| Wins against Kentucky - 2 | Losses against Kentucky - 1 |
Alma Mater: Maryland [1912]
Hometown: College Park, MD
Date Born: January 17, 1890
Date Died: February 22, 1976
Overall Record: 288-237 [28 Seasons]
Date | Matchup | UK Result | Score | Notes |
---|---|---|---|---|
3/3/1931 | Kentucky vs. Maryland | L | 27 - 29 | Southern Conference Tournament Championship (at Atlanta, GA) |
2/28/1930 | Kentucky vs. Maryland | W | 26 - 21 | Southern Conference Tournament (at Atlanta, GA) |
1/19/1928 | Kentucky at Maryland | L | 7 - 37 | - |
Obituary - Baltimore Sun (February 23, 1976)
Ex-Coach of Terps Dies at 86
Washington (Special) - H. Burton Shipley, a longtime baseball and basketball coach at the University of Maryland, died Saturday at the Washington Hospital Center following a heart attack.
Shipley, who was 86 and lived on a farm near Laurel, retired in 1960 after coaching the Terrapin baseball team for 37 years. He had retired from coaching basketball in 1947 after 24 years in which he won 243 games. The Terps won the old Southern Conference championship in 1931 when his Maryland team beat University of Kentucky and Adolph Rupp, 29 to 27.

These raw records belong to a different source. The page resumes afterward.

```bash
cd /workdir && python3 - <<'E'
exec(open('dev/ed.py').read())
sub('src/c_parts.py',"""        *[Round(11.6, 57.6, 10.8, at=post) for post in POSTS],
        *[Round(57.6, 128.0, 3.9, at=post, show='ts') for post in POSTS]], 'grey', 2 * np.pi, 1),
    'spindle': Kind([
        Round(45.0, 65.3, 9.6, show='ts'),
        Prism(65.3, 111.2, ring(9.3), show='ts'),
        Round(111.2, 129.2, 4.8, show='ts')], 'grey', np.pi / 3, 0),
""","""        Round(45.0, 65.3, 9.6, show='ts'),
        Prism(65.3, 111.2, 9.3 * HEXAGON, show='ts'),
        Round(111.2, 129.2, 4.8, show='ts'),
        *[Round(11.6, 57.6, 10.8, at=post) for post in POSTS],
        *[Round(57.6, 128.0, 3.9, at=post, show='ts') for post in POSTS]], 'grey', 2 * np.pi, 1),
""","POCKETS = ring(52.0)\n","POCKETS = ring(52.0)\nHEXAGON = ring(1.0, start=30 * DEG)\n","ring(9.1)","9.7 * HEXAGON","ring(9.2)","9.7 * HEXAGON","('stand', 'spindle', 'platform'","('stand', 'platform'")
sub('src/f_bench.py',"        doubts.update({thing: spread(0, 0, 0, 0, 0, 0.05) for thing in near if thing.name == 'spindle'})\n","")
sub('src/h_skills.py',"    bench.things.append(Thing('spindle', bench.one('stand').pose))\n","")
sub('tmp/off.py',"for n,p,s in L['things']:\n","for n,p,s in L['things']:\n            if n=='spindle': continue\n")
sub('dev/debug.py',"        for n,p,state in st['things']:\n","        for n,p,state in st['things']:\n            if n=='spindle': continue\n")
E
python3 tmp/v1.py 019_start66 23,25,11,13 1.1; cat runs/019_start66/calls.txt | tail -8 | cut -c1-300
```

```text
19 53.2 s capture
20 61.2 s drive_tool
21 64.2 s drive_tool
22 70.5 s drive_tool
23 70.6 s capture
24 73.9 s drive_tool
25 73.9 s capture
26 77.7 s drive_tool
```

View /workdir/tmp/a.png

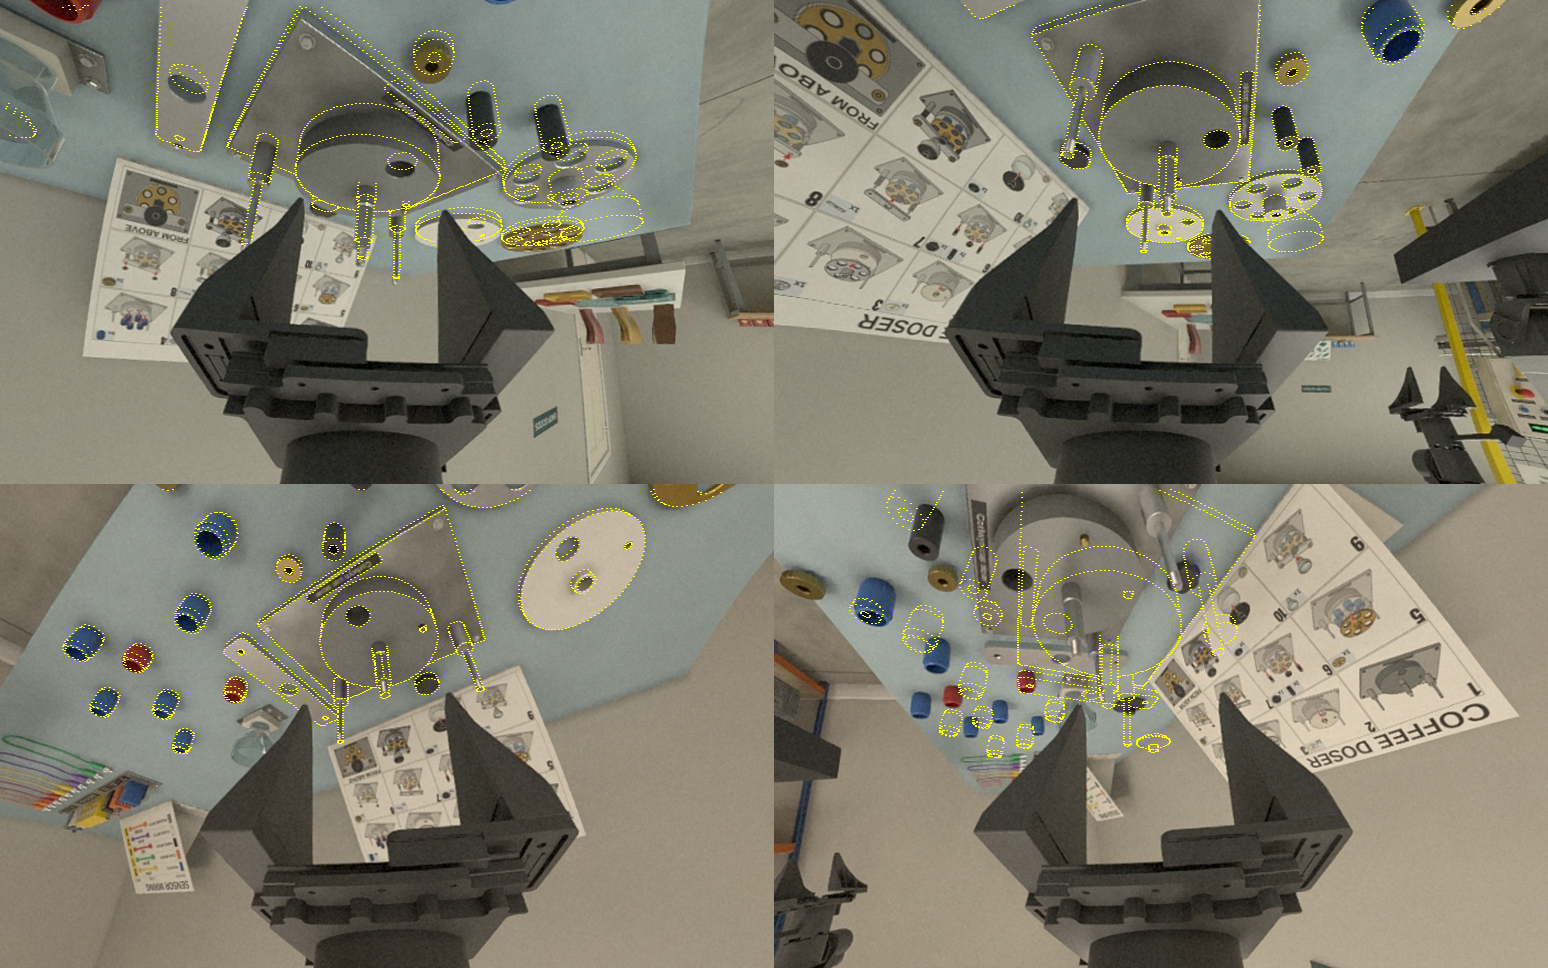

After his retirement he raised thoroughbred horses on his farm and raced them.
Know as Ship, he had been named to the Maryland Athletic Hall of Fame, the Naismith Memorial Basketball Hall of Fame, and as both a player and a coach to the Helms Hall of Fame.
In 1956, the University named its varsity baseball field in his honor.
He began his athletic career as a student from 1908 to 1914 at the university, which was then known as the Maryland Agricultural College, offering a preparatory as well as a college program.
His baseball teams won 363 games and he Southern Conference championship in 1936, and Charley Keller, later a celebrated home run slugger with the New York Yankees, was among his pupils.
Shipley also managed the Martinsburg (W. Va.) baseball team in the Blue Ridge League and won the pennant in the summer of 1923. When there he converted a young catcher to an outfielder. Later Hack Wilson became one of the most feared sluggers in the National League.
In his six years as Maryland, he won 16 varsity letters, 6-each in baseball and football and 4 in basketball.
A native of Harmons, Md., he moved to College Park as a child when his father took charge of the agricultural experimental station. He remained in College Park area until 1952.
During World War I, he served as an officer in the Army after holding a coaching post at Marshall College.
Following the war he taught at the Perkiomen School for Boys and then served as athletic director and coach of football, basketball and baseball at the University of Delaware before going to Maryland in the early 1920's.
He is survived by his wife, the former Miriam Sterling, a daughter, Mrs. Josephine Owens, of Laurel; three sisters, Mrs. Florence Mowat, Mrs. Louise Linthicum, and Mrs. Beulah Williams, all of College Park, and four grandchildren.